Debate sobre a cultura do cancelamento na sociedade contemporânea

Enviada em 05/11/2020

Carlos Drummond de Andrade, em seu poema “No meio do caminho”, retrata o percusso de uma pedra presente em sua trajetória. Embora o contexto do poema do contista não tenha sido escrito sob viés social, percebe-se um alinhamento com realidade brasileira no que tange à cultura do cancelamento na contemporaneidade. No sentido de que, esse, é um notório problema social que persiste sem solução, à custa da falta de estrutura educacional e da sociedade inconsciente.

Deve-se pontuar, de início, a lacuna educacional presente no país, o que caracteriza como um complexo catalisador do problema.

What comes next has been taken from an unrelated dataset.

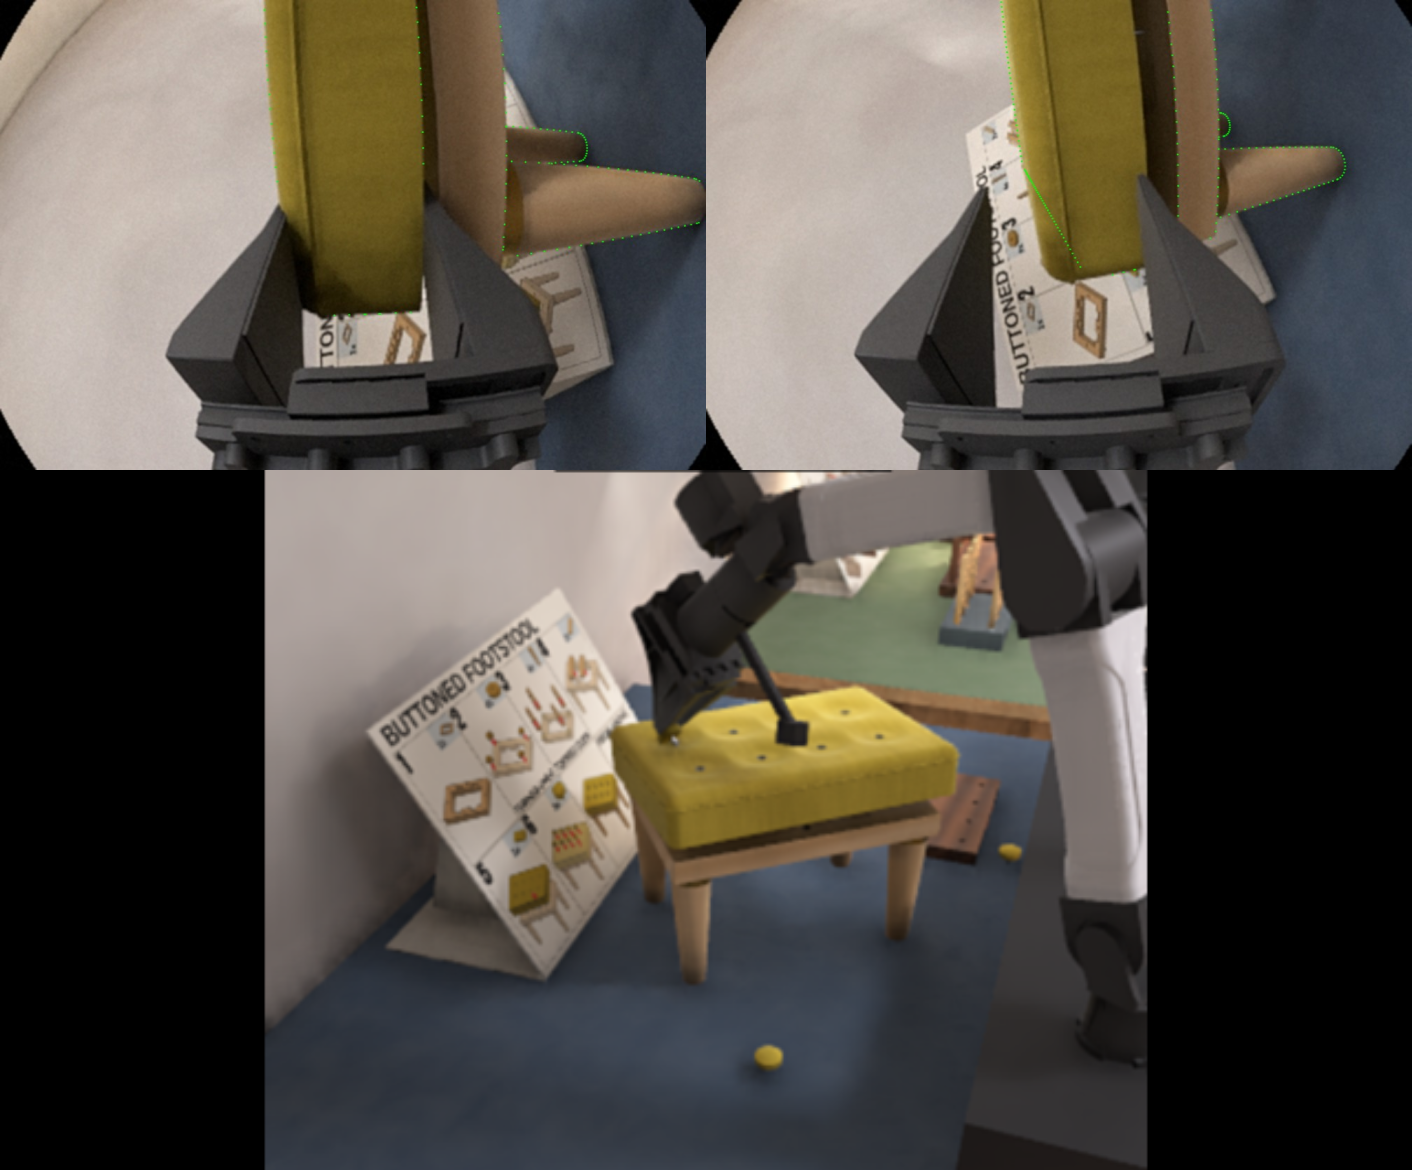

Segundo o educador e filósofo Paulo Freire, “se a educação sozinha não transforma a sociedade, sem ela tampouco a sociedade muda”. Sobre isso, o autor afirma que a educação é um pilar indispensável na base da formação social, uma vez que ela tem poder de solucionar embates como os conflitos de opiniões no meio digital que visam boicotar indivíduos com posturas reprováveis. Logo, as instituições pedagógicas têm papel primordial não somente no ensino de habilidades cognitivas, mas também na formação cidadã de cada indivíduo, sendo que o desrespeito a tal fato é um agravo à sociedade e aos princípios constitucionais.

Ademais, a ausência de consciência social é também um fator relevante em relação à situação. Nessa lógica, o filósofo Karl Marx, teceu diversas opiniões em suas obras sobre a atuação governamental em relação à educação cidadã nas sociedades. Em se tratando do linchamento virtual que ocorre principalmente em redes sociais, é possível perceber que as críticas de Marx se fundamentam, já que o Estado brasileiro não promove a conscientização social sobre os malefícios de posicionar-se contra postura de algo e, por consequência, acabam afetando a saúde mental de indivíduos inocentes, ferindo, assim, a cidadania de inúmeros usuários pela internet.

Portanto, é evidente que o debate a cerca da cultura do cancelamento precisa ser amplamente comentado hodiernamente, bem como seus problemas precisam ser resolvidos. Dessa maneira, compete ao Ministério da Educação propor ao Congresso Nacional uma reforma escolar, por meio de um projeto educacional, que transforme a percepção e entendimento dos jovens sobre assuntos como os conflitos desnecessário no meio digital e seus perigos. Tal reforma deve conter uma mudança na grade curricular, englobando matérias de cunho social como, ética e política, por exemplo, para preparar o aluno não somente para a Universidade, mas também para vida em sociedade. À vista disso, espera-se que a educação seja mais estruturada, garantindo assim, todo preparo que o povo necessita.